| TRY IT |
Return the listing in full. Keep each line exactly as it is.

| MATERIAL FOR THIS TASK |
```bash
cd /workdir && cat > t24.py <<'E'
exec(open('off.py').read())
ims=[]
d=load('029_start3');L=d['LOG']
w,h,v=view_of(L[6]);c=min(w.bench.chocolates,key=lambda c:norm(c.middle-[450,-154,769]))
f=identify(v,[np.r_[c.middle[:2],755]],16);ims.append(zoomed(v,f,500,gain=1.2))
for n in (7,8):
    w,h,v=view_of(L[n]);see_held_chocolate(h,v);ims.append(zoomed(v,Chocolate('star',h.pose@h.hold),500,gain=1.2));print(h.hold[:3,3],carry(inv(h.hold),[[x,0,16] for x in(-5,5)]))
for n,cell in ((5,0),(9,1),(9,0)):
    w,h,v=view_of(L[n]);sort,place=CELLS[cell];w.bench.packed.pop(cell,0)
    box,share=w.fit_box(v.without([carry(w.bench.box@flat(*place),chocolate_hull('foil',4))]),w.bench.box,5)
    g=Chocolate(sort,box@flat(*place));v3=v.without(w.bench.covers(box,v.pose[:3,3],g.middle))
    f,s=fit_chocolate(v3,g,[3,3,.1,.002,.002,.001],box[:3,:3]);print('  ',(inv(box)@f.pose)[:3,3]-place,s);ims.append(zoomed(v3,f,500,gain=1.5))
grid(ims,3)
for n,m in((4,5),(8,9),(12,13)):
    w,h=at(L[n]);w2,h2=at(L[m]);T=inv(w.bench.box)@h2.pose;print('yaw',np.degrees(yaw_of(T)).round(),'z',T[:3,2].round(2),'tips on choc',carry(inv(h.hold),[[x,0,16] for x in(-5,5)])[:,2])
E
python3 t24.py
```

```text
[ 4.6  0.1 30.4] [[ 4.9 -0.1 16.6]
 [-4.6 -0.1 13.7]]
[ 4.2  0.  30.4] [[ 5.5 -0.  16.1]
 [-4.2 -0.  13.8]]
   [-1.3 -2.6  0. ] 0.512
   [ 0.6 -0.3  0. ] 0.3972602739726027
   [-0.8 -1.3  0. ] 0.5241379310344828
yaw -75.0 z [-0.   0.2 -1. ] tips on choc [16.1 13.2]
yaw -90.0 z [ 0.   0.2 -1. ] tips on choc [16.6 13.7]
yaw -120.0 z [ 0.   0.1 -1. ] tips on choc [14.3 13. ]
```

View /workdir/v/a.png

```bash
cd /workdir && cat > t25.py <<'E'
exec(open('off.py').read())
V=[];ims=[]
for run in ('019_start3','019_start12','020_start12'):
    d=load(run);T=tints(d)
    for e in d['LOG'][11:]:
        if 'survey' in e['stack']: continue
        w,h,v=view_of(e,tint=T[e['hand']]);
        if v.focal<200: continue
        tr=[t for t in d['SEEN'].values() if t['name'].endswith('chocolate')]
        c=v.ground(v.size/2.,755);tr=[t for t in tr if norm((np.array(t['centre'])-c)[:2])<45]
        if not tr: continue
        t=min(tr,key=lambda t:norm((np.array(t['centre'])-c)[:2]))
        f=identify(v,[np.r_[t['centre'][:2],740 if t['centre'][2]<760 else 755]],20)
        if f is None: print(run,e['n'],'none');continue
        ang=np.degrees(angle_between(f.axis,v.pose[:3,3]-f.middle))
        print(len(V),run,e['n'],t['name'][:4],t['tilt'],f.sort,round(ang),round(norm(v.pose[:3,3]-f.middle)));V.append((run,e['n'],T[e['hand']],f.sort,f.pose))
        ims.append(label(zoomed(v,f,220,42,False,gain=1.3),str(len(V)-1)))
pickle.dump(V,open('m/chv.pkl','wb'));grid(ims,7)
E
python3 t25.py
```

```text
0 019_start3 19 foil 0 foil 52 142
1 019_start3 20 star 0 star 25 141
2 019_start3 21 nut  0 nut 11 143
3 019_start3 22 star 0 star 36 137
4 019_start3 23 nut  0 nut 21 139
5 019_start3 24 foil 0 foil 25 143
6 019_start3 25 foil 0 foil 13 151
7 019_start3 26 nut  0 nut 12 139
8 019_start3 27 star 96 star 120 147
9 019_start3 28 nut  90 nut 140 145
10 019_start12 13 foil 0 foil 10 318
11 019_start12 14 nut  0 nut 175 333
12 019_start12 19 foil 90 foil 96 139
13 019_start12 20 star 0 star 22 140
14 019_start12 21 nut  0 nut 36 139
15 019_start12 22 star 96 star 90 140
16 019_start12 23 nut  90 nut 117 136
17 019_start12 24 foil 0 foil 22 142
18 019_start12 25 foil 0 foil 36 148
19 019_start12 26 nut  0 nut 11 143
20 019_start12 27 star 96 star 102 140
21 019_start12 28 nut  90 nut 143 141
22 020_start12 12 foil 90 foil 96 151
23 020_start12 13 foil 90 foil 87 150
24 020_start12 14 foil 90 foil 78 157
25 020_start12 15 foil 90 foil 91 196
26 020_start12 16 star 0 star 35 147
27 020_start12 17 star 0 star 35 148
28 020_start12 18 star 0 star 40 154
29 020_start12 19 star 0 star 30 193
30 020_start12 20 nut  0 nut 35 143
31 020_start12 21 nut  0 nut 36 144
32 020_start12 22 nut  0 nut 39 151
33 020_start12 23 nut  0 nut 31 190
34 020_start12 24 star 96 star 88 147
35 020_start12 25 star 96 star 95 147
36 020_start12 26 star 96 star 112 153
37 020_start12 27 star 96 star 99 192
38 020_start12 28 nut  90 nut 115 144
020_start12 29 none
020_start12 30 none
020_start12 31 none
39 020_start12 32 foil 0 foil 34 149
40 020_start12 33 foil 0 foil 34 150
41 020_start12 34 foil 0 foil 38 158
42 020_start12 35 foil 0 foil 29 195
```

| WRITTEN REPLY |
```bash
cd /workdir && cat > t24.py <<'E'
exec(open('off.py').read())
ims=[]
d=load('029_start3');L=d['LOG']
w,h,v=view_of(L[6]);c=min(w.bench.chocolates,key=lambda c:norm(c.middle-[450,-154,769]))
f=identify(v,[np.r_[c.middle[:2],755]],16);ims.append(zoomed(v,f,500,gain=1.2))
for n in (7,8):
    w,h,v=view_of(L[n]);see_held_chocolate(h,v);ims.append(zoomed(v,Chocolate('star',h.pose@h.hold),500,gain=1.2));print(h.hold[:3,3],carry(inv(h.hold),[[x,0,16] for x in(-5,5)]))
for n,cell in ((5,0),(9,1),(9,0)):
    w,h,v=view_of(L[n]);sort,place=CELLS[cell];w.bench.packed.pop(cell,0)
    box,share=w.fit_box(v.without([carry(w.bench.box@flat(*place),chocolate_hull('foil',4))]),w.bench.box,5)
    g=Chocolate(sort,box@flat(*place));v3=v.without(w.bench.covers(box,v.pose[:3,3],g.middle))
    f,s=fit_chocolate(v3,g,[3,3,.1,.002,.002,.001],box[:3,:3]);print('  ',(inv(box)@f.pose)[:3,3]-place,s);ims.append(zoomed(v3,f,500,gain=1.5))
grid(ims,3)
for n,m in((4,5),(8,9),(12,13)):
    w,h=at(L[n]);w2,h2=at(L[m]);T=inv(w.bench.box)@h2.pose;print('yaw',np.degrees(yaw_of(T)).round(),'z',T[:3,2].round(2),'tips on choc',carry(inv(h.hold),[[x,0,16] for x in(-5,5)])[:,2])
E
python3 t24.py
```

```text
[ 4.6  0.1 30.4] [[ 4.9 -0.1 16.6]
 [-4.6 -0.1 13.7]]
[ 4.2  0.  30.4] [[ 5.5 -0.  16.1]
 [-4.2 -0.  13.8]]
   [-1.3 -2.6  0. ] 0.512
   [ 0.6 -0.3  0. ] 0.3972602739726027
   [-0.8 -1.3  0. ] 0.5241379310344828
yaw -75.0 z [-0.   0.2 -1. ] tips on choc [16.1 13.2]
yaw -90.0 z [ 0.   0.2 -1. ] tips on choc [16.6 13.7]
yaw -120.0 z [ 0.   0.1 -1. ] tips on choc [14.3 13. ]
```

View /workdir/v/a.png

```bash
cd /workdir && cat > t25.py <<'E'
exec(open('off.py').read())
V=[];ims=[]
for run in ('019_start3','019_start12','020_start12'):
    d=load(run);T=tints(d)
    for e in d['LOG'][11:]:
        if 'survey' in e['stack']: continue
        w,h,v=view_of(e,tint=T[e['hand']]);
        if v.focal<200: continue
        tr=[t for t in d['SEEN'].values() if t['name'].endswith('chocolate')]
        c=v.ground(v.size/2.,755);tr=[t for t in tr if norm((np.array(t['centre'])-c)[:2])<45]
        if not tr: continue
        t=min(tr,key=lambda t:norm((np.array(t['centre'])-c)[:2]))
        f=identify(v,[np.r_[t['centre'][:2],740 if t['centre'][2]<760 else 755]],20)
        if f is None: print(run,e['n'],'none');continue
        ang=np.degrees(angle_between(f.axis,v.pose[:3,3]-f.middle))
        print(len(V),run,e['n'],t['name'][:4],t['tilt'],f.sort,round(ang),round(norm(v.pose[:3,3]-f.middle)));V.append((run,e['n'],T[e['hand']],f.sort,f.pose))
        ims.append(label(zoomed(v,f,220,42,False,gain=1.3),str(len(V)-1)))
pickle.dump(V,open('m/chv.pkl','wb'));grid(ims,7)
E
python3 t25.py
```

```text
0 019_start3 19 foil 0 foil 52 142
1 019_start3 20 star 0 star 25 141
2 019_start3 21 nut  0 nut 11 143
3 019_start3 22 star 0 star 36 137
4 019_start3 23 nut  0 nut 21 139
5 019_start3 24 foil 0 foil 25 143
6 019_start3 25 foil 0 foil 13 151
7 019_start3 26 nut  0 nut 12 139
8 019_start3 27 star 96 star 120 147
9 019_start3 28 nut  90 nut 140 145
10 019_start12 13 foil 0 foil 10 318
11 019_start12 14 nut  0 nut 175 333
12 019_start12 19 foil 90 foil 96 139
13 019_start12 20 star 0 star 22 140
14 019_start12 21 nut  0 nut 36 139
15 019_start12 22 star 96 star 90 140
16 019_start12 23 nut  90 nut 117 136
17 019_start12 24 foil 0 foil 22 142
18 019_start12 25 foil 0 foil 36 148
19 019_start12 26 nut  0 nut 11 143
20 019_start12 27 star 96 star 102 140
21 019_start12 28 nut  90 nut 143 141
22 020_start12 12 foil 90 foil 96 151
23 020_start12 13 foil 90 foil 87 150
24 020_start12 14 foil 90 foil 78 157
25 020_start12 15 foil 90 foil 91 196
26 020_start12 16 star 0 star 35 147
27 020_start12 17 star 0 star 35 148
28 020_start12 18 star 0 star 40 154
29 020_start12 19 star 0 star 30 193
30 020_start12 20 nut  0 nut 35 143
31 020_start12 21 nut  0 nut 36 144
32 020_start12 22 nut  0 nut 39 151
33 020_start12 23 nut  0 nut 31 190
34 020_start12 24 star 96 star 88 147
35 020_start12 25 star 96 star 95 147
36 020_start12 26 star 96 star 112 153
37 020_start12 27 star 96 star 99 192
38 020_start12 28 nut  90 nut 115 144
020_start12 29 none
020_start12 30 none
020_start12 31 none
39 020_start12 32 foil 0 foil 34 149
40 020_start12 33 foil 0 foil 34 150
41 020_start12 34 foil 0 foil 38 158
42 020_start12 35 foil 0 foil 29 195
```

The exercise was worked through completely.